Which cars qualify and how the deduction works
The tax benefit is not universal and has clear conditions. Only buyers of new vehicles assembled in the United States, purchased between 2025 and 2028, will be eligible for the deduction. Imported cars and used vehicles are therefore excluded.
This condition reinforces the industrial objective of the measure: to channel demand toward local production and strengthen the American automotive value chain. The government believes that the tax incentive will act as a natural filter that rewards manufacturers with plants in the country.
In practical terms, the buyer will be able to deduct up to $10,000 annually in interest paid on the vehicle loan. This does not mean the government covers the amount, but rather that it reduces the taxpayer's taxable income, generating concrete tax relief when filing taxes.

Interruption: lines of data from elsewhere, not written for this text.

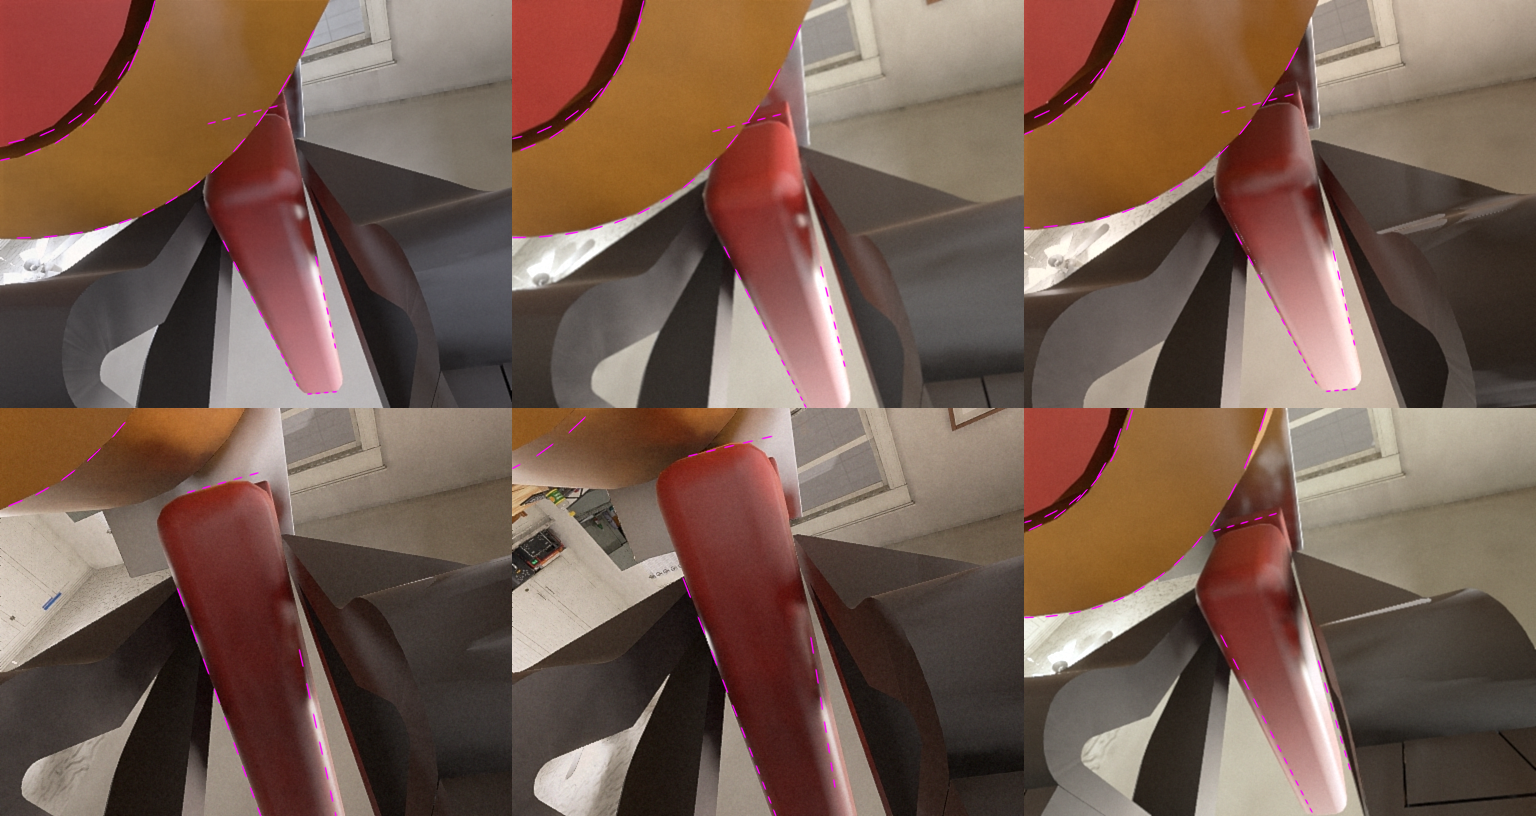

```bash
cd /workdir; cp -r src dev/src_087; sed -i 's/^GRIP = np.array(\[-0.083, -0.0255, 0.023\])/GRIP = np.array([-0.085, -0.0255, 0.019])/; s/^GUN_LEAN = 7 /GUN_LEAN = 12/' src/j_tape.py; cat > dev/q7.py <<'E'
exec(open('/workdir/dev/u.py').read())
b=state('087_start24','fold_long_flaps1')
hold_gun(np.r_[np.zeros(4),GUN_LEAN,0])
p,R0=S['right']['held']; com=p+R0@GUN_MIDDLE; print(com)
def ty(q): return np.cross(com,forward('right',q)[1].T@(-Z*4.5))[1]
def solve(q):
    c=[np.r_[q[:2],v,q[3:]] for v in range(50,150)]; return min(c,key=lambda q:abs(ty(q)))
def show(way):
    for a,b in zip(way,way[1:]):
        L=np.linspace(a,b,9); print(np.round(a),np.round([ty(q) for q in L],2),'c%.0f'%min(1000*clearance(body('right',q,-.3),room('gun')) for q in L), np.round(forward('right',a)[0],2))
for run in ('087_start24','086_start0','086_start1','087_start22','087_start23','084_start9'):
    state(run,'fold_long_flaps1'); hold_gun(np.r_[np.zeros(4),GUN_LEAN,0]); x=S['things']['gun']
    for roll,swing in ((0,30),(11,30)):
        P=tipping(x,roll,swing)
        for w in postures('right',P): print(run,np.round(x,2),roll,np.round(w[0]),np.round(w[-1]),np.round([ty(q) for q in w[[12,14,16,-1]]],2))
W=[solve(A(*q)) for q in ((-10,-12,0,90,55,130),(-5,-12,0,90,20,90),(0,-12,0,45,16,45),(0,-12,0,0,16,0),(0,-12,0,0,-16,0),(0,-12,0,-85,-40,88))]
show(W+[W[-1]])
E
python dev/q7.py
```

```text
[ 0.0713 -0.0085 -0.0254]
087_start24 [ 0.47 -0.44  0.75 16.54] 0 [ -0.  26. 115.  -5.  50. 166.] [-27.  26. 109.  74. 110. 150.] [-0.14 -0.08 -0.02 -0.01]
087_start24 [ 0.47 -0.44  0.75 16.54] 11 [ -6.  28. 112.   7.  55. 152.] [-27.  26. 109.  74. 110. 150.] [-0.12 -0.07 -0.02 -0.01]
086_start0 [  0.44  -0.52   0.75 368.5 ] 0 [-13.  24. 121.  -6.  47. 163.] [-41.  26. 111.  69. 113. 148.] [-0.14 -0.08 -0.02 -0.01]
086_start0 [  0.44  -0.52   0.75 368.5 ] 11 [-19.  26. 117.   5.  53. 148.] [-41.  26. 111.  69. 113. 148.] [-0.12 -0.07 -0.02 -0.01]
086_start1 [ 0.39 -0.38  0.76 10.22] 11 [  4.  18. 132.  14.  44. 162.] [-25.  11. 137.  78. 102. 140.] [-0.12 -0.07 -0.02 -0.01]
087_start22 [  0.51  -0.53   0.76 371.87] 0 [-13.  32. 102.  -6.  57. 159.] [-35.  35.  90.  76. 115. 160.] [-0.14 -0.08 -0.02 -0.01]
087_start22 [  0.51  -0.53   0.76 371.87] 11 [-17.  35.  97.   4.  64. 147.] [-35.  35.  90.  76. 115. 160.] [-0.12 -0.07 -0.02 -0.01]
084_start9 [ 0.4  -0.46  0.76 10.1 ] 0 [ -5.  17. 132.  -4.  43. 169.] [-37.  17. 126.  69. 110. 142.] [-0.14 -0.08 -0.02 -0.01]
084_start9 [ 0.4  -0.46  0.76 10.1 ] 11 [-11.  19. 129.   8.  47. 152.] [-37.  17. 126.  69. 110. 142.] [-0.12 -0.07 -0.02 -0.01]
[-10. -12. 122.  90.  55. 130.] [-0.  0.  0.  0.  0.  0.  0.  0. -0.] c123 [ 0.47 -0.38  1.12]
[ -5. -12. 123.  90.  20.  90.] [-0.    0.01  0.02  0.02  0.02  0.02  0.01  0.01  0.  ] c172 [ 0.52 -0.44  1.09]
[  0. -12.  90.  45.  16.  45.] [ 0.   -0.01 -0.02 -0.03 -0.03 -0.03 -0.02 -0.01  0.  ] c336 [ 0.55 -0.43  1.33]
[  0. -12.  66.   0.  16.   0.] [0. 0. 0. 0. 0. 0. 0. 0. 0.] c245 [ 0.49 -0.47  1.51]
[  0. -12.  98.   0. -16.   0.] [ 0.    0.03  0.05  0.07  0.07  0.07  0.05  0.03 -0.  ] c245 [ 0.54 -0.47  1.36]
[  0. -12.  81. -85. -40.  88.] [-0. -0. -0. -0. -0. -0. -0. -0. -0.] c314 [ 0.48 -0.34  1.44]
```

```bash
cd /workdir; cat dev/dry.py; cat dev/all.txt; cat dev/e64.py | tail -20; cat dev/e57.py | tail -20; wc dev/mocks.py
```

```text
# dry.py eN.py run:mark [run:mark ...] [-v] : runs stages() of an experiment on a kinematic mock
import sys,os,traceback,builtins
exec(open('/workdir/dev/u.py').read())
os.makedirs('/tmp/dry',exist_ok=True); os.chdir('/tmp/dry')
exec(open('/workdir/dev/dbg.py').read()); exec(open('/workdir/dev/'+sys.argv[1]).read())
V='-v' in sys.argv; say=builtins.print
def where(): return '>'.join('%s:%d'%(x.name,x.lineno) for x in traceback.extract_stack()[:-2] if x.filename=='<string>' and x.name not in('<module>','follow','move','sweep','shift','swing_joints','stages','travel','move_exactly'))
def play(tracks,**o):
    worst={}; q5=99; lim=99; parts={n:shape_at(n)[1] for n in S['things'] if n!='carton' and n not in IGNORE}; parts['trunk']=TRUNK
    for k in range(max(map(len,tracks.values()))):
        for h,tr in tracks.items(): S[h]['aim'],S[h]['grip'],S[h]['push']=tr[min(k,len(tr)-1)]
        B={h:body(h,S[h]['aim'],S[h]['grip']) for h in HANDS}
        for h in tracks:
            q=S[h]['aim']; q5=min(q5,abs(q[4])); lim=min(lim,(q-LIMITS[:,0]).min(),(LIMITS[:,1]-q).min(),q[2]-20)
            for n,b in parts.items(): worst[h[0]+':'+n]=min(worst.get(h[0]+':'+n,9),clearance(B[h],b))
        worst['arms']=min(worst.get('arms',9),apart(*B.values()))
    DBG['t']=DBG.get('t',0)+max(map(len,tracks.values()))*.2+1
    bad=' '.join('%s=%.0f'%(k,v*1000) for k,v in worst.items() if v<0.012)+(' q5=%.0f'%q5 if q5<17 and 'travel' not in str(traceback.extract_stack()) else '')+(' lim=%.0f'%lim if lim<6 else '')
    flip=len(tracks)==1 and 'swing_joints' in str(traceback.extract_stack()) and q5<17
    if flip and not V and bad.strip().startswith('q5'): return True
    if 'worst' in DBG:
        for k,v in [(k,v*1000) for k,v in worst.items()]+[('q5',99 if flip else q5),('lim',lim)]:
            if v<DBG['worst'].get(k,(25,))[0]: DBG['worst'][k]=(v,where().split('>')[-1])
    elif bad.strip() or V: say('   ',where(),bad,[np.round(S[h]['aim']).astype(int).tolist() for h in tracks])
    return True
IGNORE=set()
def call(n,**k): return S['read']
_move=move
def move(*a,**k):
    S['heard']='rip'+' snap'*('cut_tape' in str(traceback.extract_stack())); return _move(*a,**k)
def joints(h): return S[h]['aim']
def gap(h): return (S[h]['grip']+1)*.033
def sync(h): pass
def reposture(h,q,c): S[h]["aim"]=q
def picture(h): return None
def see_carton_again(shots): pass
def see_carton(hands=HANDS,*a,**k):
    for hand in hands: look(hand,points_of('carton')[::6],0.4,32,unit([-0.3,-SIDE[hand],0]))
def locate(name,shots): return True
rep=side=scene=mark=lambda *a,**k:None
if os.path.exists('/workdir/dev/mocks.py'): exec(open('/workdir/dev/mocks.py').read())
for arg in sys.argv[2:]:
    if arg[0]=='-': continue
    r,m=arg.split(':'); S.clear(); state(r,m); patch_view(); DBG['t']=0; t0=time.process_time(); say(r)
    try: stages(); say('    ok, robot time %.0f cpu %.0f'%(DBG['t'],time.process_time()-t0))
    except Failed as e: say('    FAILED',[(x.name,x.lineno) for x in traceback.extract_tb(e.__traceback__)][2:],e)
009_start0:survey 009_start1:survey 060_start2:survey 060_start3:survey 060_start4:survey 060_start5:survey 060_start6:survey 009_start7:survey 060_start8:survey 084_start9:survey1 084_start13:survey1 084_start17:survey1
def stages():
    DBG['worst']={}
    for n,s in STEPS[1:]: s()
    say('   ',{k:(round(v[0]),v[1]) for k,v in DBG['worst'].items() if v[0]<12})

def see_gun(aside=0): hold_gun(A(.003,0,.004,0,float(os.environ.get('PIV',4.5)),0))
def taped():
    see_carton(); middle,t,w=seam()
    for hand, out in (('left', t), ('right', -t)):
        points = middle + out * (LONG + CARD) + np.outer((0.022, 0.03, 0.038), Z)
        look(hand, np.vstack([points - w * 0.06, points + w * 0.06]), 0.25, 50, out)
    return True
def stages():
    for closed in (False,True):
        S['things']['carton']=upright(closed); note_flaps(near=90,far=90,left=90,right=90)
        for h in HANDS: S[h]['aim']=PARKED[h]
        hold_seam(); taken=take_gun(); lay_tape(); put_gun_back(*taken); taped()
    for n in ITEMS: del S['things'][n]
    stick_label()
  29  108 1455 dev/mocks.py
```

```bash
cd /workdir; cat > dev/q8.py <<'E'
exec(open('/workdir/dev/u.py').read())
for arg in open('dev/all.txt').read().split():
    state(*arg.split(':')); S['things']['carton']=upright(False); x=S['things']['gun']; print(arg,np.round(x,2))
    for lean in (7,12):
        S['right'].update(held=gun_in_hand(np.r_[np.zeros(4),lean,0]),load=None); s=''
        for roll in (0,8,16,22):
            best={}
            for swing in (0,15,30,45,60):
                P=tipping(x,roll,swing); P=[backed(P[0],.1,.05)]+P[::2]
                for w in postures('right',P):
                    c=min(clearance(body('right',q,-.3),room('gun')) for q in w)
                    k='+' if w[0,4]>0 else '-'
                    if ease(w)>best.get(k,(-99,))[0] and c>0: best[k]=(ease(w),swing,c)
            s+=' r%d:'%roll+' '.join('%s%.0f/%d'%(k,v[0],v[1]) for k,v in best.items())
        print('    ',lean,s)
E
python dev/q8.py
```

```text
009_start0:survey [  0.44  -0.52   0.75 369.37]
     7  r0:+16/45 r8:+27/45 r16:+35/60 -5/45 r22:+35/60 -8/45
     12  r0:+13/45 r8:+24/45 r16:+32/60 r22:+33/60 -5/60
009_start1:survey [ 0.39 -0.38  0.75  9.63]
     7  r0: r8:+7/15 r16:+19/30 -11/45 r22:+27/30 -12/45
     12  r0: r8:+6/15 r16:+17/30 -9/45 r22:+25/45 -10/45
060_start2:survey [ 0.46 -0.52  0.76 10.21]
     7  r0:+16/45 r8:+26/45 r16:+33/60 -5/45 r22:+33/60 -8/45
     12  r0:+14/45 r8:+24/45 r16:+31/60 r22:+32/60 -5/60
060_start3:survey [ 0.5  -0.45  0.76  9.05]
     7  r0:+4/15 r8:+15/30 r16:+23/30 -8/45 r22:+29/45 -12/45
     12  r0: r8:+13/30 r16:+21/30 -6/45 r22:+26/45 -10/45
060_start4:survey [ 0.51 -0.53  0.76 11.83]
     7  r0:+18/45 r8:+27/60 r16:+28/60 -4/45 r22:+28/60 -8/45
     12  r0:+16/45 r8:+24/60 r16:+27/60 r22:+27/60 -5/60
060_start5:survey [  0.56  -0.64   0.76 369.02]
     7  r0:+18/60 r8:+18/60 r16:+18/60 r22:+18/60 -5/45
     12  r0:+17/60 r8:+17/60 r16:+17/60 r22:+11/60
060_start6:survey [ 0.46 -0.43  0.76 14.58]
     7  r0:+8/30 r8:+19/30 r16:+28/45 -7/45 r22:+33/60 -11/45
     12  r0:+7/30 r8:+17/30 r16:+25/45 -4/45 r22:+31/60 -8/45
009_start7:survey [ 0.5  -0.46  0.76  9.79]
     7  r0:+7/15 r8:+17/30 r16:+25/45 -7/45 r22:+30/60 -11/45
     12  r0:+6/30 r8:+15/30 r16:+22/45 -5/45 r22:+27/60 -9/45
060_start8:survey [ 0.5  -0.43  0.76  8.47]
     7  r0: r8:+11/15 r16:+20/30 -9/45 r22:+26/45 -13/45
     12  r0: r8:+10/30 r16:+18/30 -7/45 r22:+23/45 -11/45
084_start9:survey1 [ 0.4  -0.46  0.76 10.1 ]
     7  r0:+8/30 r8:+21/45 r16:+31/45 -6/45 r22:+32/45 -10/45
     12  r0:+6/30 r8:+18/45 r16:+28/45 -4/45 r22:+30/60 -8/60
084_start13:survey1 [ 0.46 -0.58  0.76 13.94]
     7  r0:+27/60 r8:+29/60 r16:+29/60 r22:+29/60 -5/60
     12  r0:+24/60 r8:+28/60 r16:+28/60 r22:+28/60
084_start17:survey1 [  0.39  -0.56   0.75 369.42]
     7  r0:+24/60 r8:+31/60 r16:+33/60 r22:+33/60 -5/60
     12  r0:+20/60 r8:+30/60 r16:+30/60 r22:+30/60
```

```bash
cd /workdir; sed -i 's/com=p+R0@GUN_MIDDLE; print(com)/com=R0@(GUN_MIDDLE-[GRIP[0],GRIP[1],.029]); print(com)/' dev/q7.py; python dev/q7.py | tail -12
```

Direct Impact on Families and the Market
The Trump Administration maintains that eliminating taxes on interest will have a direct effect on consumers' wallets. By lowering the total cost of financing, monthly payments become more affordable, which could accelerate purchase decisions that are currently postponed.
For working-class and middle-class families, the benefit not only translates into tax savings, but also into the possibility of accessing newer vehicles with better safety, efficiency, and technology standards.
In a market where car prices have risen steadily, any relief on credit carries significant weight.
From the automotive sector, manufacturers and dealerships anticipate that the measure could generate a rebound in demand, especially in the entry-level and mid-range segments, where financing is crucial.
Another piece of Trump's industrial policy
The elimination of taxes on interest for auto loans is not an isolated measure. It is part of a broader economic strategy that Donald Trump has been pursuing since his return to the presidency in 2025, based on targeted tax incentives, tariffs, and import restrictions.
The automotive sector has been one of the pillars of this policy. The protection against foreign vehicles and components aims to preserve jobs and productive capacity, although it has also generated warnings about potential increases in costs and final prices. The big question is whether the tax relief on interest will be enough to offset these upward pressures.